Лилиана от всей души рассмеялась.

— Я рад, что вы смеетесь. Наверное, я слишком серьезно все воспринимаю. Помочь заключенным выбраться из тюрьмы казалось мне вопросом жизни и смерти. Иногда я забывал о них на несколько дней и занимался своими экспедициями, плаванием, путешествиями. Но потом снова возвращался в тюрьму, к заключенным.

— Если вы так озабочены освобождением других, значит, пытаетесь освободить какую-то часть себя.

— Я никогда об этом не думал… но отчаяние, с которым я работаю, та уйма времени, которую на это трачу… Словно порок, который я не в силах побороть! Открывать двери тюрем и искать осколки исчезнувших цивилизаций… Я никогда не думал о том, что это может значить. Видите ли, я приехал сюда, чтобы забыть о себе. Я сохранял иллюзию, что, занимаясь делами других людей, не касающимися меня лично, смогу избавиться от самого себя.

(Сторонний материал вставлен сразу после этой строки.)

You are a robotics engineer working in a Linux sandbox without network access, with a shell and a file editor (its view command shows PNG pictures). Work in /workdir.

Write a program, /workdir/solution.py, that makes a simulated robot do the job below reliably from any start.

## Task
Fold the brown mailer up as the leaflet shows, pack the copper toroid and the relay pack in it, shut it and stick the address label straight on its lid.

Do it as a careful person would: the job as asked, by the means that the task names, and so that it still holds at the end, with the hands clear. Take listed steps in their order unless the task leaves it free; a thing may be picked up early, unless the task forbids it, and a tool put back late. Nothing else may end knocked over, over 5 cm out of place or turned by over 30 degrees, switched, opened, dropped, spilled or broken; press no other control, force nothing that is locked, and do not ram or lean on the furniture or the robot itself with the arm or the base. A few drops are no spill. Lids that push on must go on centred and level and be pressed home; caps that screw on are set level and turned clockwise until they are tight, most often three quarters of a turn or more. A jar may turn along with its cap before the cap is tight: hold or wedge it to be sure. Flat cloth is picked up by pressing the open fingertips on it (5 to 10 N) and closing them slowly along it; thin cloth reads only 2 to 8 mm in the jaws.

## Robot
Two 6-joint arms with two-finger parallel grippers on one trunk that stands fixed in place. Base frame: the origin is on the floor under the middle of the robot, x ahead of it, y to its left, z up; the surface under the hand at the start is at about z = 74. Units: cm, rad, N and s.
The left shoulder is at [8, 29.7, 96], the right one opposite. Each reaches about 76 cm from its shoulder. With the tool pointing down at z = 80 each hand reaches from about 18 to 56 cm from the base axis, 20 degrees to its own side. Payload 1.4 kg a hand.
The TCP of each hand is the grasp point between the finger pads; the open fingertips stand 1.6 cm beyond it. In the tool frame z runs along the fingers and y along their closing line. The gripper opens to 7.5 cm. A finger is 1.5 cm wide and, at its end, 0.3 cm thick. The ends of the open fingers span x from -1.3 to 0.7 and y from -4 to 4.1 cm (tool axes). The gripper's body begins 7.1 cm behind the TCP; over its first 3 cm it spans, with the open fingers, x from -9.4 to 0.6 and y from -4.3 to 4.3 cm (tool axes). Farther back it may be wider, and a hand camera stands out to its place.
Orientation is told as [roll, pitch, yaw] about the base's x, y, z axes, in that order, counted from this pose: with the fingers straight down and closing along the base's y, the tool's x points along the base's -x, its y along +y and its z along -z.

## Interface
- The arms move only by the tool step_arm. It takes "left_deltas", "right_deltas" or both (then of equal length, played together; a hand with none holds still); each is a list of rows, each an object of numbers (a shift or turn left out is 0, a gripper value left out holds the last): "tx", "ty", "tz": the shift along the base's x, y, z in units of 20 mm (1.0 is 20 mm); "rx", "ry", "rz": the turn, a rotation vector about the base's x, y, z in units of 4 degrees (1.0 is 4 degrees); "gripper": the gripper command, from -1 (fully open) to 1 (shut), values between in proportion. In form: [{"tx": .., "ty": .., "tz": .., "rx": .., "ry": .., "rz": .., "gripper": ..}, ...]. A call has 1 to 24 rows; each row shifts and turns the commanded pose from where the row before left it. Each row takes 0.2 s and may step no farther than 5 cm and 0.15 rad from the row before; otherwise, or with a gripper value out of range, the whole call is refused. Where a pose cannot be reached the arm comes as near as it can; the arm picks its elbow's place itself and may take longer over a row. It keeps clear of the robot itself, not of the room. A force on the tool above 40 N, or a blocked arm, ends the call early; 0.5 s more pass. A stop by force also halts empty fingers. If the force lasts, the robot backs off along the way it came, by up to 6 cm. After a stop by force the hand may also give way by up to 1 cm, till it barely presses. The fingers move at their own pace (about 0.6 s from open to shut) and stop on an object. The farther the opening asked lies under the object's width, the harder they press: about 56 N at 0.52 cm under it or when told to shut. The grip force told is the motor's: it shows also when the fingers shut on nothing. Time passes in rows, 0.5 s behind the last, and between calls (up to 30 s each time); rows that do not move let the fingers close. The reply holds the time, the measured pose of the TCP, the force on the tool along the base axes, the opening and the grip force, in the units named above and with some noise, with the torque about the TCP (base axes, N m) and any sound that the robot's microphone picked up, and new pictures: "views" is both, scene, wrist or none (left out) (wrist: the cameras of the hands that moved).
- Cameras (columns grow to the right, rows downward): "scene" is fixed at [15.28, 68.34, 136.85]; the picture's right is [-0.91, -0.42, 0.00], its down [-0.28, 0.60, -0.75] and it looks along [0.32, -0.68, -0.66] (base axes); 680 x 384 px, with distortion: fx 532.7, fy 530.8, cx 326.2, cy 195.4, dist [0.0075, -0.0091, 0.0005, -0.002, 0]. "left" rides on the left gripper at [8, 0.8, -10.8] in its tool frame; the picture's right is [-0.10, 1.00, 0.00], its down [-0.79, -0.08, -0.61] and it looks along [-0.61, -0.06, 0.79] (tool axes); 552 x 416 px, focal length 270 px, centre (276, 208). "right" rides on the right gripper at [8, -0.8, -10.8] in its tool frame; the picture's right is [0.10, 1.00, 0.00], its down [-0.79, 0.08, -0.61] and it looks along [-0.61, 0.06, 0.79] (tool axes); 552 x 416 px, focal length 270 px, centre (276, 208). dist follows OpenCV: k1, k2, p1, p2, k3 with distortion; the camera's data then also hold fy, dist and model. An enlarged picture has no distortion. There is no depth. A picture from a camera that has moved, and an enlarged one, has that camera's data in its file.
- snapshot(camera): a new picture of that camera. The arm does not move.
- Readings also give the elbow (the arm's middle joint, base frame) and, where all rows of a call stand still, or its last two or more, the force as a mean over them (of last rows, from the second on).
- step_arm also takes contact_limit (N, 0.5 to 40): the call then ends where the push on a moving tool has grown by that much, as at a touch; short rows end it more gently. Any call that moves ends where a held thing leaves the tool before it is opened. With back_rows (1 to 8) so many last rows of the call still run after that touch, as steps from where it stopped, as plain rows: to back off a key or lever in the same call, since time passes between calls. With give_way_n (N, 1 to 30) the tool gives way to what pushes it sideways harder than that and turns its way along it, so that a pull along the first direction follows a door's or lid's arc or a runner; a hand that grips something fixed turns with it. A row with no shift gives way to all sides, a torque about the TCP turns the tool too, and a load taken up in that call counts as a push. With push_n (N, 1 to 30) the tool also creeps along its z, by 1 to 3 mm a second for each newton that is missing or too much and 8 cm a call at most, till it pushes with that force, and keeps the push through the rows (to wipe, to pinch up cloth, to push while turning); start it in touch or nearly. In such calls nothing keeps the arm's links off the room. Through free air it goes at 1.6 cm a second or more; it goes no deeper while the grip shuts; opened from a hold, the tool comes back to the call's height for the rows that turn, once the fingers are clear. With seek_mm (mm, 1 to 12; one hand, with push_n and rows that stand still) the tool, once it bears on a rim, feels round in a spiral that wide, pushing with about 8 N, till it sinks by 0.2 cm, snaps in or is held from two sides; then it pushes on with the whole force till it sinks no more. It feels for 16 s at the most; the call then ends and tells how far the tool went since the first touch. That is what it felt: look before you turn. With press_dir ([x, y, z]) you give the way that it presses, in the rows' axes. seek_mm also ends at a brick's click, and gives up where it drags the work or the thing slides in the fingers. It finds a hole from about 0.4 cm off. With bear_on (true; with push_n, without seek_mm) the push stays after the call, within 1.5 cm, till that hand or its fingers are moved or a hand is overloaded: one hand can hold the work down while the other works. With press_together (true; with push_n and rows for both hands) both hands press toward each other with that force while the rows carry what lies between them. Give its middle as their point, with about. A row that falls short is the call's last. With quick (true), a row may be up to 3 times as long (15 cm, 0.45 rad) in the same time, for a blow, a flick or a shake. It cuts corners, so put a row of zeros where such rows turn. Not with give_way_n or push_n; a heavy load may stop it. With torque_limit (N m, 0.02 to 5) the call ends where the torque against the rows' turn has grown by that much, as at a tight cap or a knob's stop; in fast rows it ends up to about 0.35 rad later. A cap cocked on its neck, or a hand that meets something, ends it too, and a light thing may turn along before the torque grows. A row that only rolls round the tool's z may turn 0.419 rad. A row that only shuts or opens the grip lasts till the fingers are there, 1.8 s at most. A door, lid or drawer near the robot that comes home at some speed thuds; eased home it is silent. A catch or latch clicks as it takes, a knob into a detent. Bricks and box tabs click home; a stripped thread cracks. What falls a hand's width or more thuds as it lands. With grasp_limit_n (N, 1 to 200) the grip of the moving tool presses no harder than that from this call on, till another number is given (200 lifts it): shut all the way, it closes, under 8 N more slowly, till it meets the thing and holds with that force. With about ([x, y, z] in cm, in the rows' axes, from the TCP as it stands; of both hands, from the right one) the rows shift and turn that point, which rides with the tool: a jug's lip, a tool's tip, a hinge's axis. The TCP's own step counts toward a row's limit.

Мне казалось, что интерес к истории Мексики и борьба за освобождение заключенных означают мой отказ от личной жизни.

— Неужели вас так мучает мысль о том, что ваша якобы бескорыстная деятельность на самом деле означает личную драму, в которую вы вовлечены? Что вы проигрываете свою частную драму с помощью других, реализуете ее через других?

— Да, очень мучает. Заставляет понимать, что мне не удалось бежать от себя. Хотя я и без того знал, что в каком-то смысле потерпел поражение. Потому что я должен чувствовать себя довольным, бодрым, как чувствуют те, кто отдает другим часть себя. А вместо этого оказываюсь каким-то безликим привидением, человеком, лишенным своего «Я», зомби. Очень неприятное ощущение. Вроде той старинной сказки о человеке, потерявшем свою тень.

— Вы вовсе не отрекаетесь от себя, а просто находите новые способы проявления своей деятельности.

— Если вы понимаете, что означают обе мои навязчивые идеи, скажите мне. Я должен знать. Я понимаю, что все время обманывал себя. Еще до того, как мы начали разговор, когда я сел рядом с вами, я подумал про себя: «Ну вот, опять я буду вести себя как мертвец, буду говорить о своих вещицах, как экскурсовод…»

— Мы никогда не отрекаемся от своего внутреннего «Я». Оно требует от нас продолжать жить, даже если жизнь проявляется в виде безличной деятельности. Когда внутреннее «Я» страдает, оно пытается сообщить об этом через нашу деятельность.

— Не хотите ли вы сказать, что я сам был одним из тех заключенных, которых помог освободить?

— Да, я бы сказала, что тогда или в другое время вы впадали, фигурально выражаясь, в состояние рабства, которое удерживало вас от того, что вы на самом деле хотели делать; словно кто-то лишал вас свободы.

— Вы правы.

— И всякий раз, когда вам удается открыть одну из тюремных дверей, вам кажется, что вы платите по счетам какому-то бывшему заключенному. Или хотя бы пытаетесь это сделать, как я сегодня…

— Совершенно верно. Когда мне было пятнадцать, я испытывал такую страсть к археологии, что сбежал из дому. Я пытался попасть в Юкатан. Моя семья стала разыскивать меня через полицию. Вскоре поймали и вернули домой. С тех пор с меня не спускали глаз.


О’Коннор снова стал разглядывать площадь, и его экспедиция во внутренний мир закончилась. Глаза вновь стали застывшими и круглыми. Больше ему нечего было сказать.

Пока Лилиана наблюдала за ним, ей пришло на ум сравнение с животными, которые умеют принимать неподвижный вид и цвет дерева или куста чтобы остаться незамеченными. Она улыбнулась ему, но он уже отключился от настоящего и личного и вел себя так, словно ничего не говорил и вообще не был с нею знаком.

Лилиана поняла, что пребывание в тюрьме навсегда нарушило его связь с семьей и что там он утратил способность общаться. И теперь неважно, сколько статуэток он сумеет выкопать и реставрировать, историю скольких предметов воссоздать. Часть его личности пропала и возвращению не подлежит.

Музыканты, игравшие на маримба, умолкли, как будто их инструменты были музыкальным автоматом, который включается только при определенном количестве монет, и замерли в ожидании платы.